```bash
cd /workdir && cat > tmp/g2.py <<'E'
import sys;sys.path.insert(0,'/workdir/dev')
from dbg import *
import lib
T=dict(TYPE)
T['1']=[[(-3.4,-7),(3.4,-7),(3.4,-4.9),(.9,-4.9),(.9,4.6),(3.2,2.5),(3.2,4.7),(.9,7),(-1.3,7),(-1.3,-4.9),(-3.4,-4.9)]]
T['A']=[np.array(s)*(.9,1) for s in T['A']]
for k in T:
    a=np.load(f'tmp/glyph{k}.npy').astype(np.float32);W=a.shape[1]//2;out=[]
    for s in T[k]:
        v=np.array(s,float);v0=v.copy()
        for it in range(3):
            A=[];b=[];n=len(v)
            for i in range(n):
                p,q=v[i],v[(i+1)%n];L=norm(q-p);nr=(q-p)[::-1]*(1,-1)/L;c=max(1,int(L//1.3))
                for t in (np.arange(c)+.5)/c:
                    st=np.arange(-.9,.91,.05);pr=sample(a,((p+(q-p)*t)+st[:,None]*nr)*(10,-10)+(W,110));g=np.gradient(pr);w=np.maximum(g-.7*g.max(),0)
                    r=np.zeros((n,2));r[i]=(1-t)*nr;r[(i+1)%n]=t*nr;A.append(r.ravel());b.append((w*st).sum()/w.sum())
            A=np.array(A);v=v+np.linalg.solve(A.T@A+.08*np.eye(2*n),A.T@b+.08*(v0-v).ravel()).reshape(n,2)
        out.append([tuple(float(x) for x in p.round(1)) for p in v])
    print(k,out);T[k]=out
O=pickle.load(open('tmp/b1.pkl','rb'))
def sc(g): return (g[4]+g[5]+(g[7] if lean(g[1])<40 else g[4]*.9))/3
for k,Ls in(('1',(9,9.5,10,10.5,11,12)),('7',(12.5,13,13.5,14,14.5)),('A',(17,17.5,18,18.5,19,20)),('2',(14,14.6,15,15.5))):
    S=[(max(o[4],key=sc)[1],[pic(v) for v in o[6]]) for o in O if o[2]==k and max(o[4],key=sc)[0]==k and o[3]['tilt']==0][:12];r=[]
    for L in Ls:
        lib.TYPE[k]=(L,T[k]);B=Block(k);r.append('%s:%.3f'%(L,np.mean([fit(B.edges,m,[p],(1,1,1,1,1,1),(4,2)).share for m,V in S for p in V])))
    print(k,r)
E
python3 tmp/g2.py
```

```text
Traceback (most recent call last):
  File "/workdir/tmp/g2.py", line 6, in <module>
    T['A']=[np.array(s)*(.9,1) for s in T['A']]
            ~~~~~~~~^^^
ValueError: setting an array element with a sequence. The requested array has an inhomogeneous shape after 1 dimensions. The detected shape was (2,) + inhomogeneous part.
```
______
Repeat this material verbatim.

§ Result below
```bash
cd /workdir && cat > tmp/g2.py <<'E'
import sys;sys.path.insert(0,'/workdir/dev')
from dbg import *
import lib
T=dict(TYPE)
T['1']=[[(-3.4,-7),(3.4,-7),(3.4,-4.9),(.9,-4.9),(.9,4.6),(3.2,2.5),(3.2,4.7),(.9,7),(-1.3,7),(-1.3,-4.9),(-3.4,-4.9)]]
T['A']=[np.array(s)*(.9,1) for s in T['A']]
for k in T:
    a=np.load(f'tmp/glyph{k}.npy').astype(np.float32);W=a.shape[1]//2;out=[]
    for s in T[k]:
        v=np.array(s,float);v0=v.copy()
        for it in range(3):
            A=[];b=[];n=len(v)
            for i in range(n):
                p,q=v[i],v[(i+1)%n];L=norm(q-p);nr=(q-p)[::-1]*(1,-1)/L;c=max(1,int(L//1.3))
                for t in (np.arange(c)+.5)/c:
                    st=np.arange(-.9,.91,.05);pr=sample(a,((p+(q-p)*t)+st[:,None]*nr)*(10,-10)+(W,110));g=np.gradient(pr);w=np.maximum(g-.7*g.max(),0)
                    r=np.zeros((n,2));r[i]=(1-t)*nr;r[(i+1)%n]=t*nr;A.append(r.ravel());b.append((w*st).sum()/w.sum())
            A=np.array(A);v=v+np.linalg.solve(A.T@A+.08*np.eye(2*n),A.T@b+.08*(v0-v).ravel()).reshape(n,2)
        out.append([tuple(float(x) for x in p.round(1)) for p in v])
    print(k,out);T[k]=out
O=pickle.load(open('tmp/b1.pkl','rb'))
def sc(g): return (g[4]+g[5]+(g[7] if lean(g[1])<40 else g[4]*.9))/3
for k,Ls in(('1',(9,9.5,10,10.5,11,12)),('7',(12.5,13,13.5,14,14.5)),('A',(17,17.5,18,18.5,19,20)),('2',(14,14.6,15,15.5))):
    S=[(max(o[4],key=sc)[1],[pic(v) for v in o[6]]) for o in O if o[2]==k and max(o[4],key=sc)[0]==k and o[3]['tilt']==0][:12];r=[]
    for L in Ls:
        lib.TYPE[k]=(L,T[k]);B=Block(k);r.append('%s:%.3f'%(L,np.mean([fit(B.edges,m,[p],(1,1,1,1,1,1),(4,2)).share for m,V in S for p in V])))
    print(k,r)
E
python3 tmp/g2.py
```

```text
Traceback (most recent call last):
  File "/workdir/tmp/g2.py", line 6, in <module>
    T['A']=[np.array(s)*(.9,1) for s in T['A']]
            ~~~~~~~~^^^
ValueError: setting an array element with a sequence. The requested array has an inhomogeneous shape after 1 dimensions. The detected shape was (2,) + inhomogeneous part.
```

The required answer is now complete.